1. I have built a chamber from strips of mirror one inch high and four by five inches in width and length. This fits into the tranny hood space on the scanner. I place the light box (having previously removed it from the base) on top of this chamber, which means the light source is now lifted by an inch from the scanning bed. The flower or object to be scanned is placed inside the chamber. It is sufficiently large enough for most small objects. (I may build a larger chamber to fit across the whole scanner bed).
 
2. I now make my first scan as if scanning a transparency. This gives a translucent flower on a clear white background. Save as a file.
 
3. WITHOUT MOVING the subject or the box and hood I next make a scan as a flatbed scan. This is done by firstly making a pre-scan and then setting the scanner settings to yield the same size and resolution as the scan using the transparency hood. This gives a solid flower, but will be against a messy background. Save as file.
 
4. Now for the important bit. Open both the files, and they should be exactly the same in size and resolution. Drag the translucent flower into the solid flower as a second layer and save the new file.
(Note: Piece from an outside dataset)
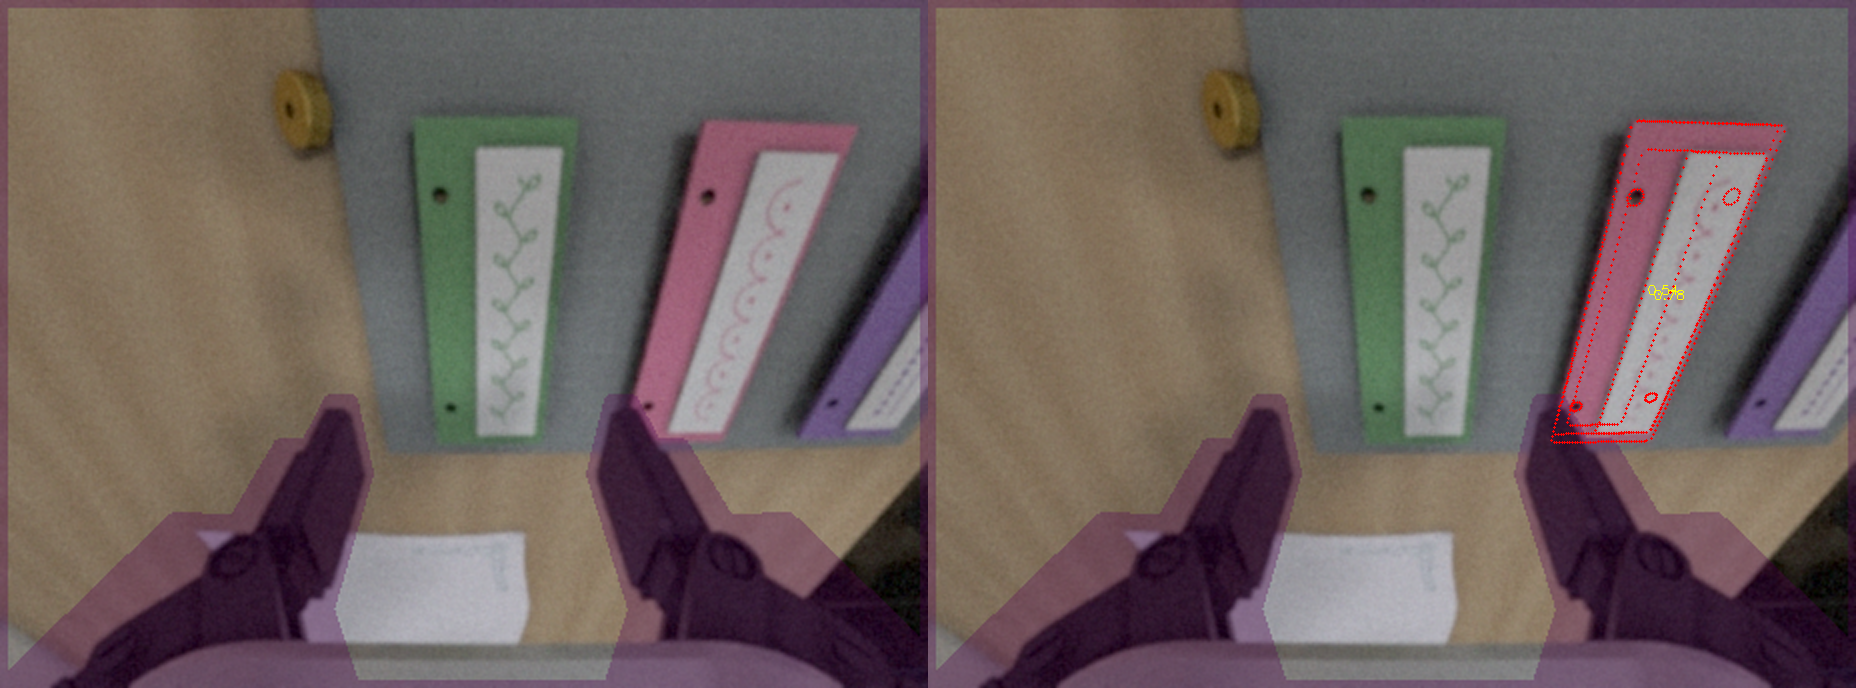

Close the previously two files.
 
5. You now have a picture with three layers. Background plus two identical flowers but against different backgrounds. The translucent layer need to be the top layer. Using the magic wand tool, or whichever your favourite way of selecting is, select the flower from the background. Save the selection as a Channel. Once selected remove the background on the translucent flower layer by deleting it. The translucent flower now is sitting on top of the next layer. Using the Vector tool line the two layers up exactly. Re-select the previously saved selection, select the solid flower layer, and then remove the background by deleting it.
 
6. If all has gone well you should now have two identical flowers on two separate layers against the Background Layer. Save this file.
 
7. I can now say 'add salt to taste' but instead what you do is to use the opacity, or any other colour adjustment tools until the flower is to your liking. With the example I sent I intensified the colour on the bottom layer and reduced the opacity on the top layer until the desired affect was achieved.
 
8. You will have gathered by now that to put together a number of different flowers plus buds and other paraphernalia could easily result in several layers, and a recent attempt of mine resulted in a file size of 254MB before flattening for printing.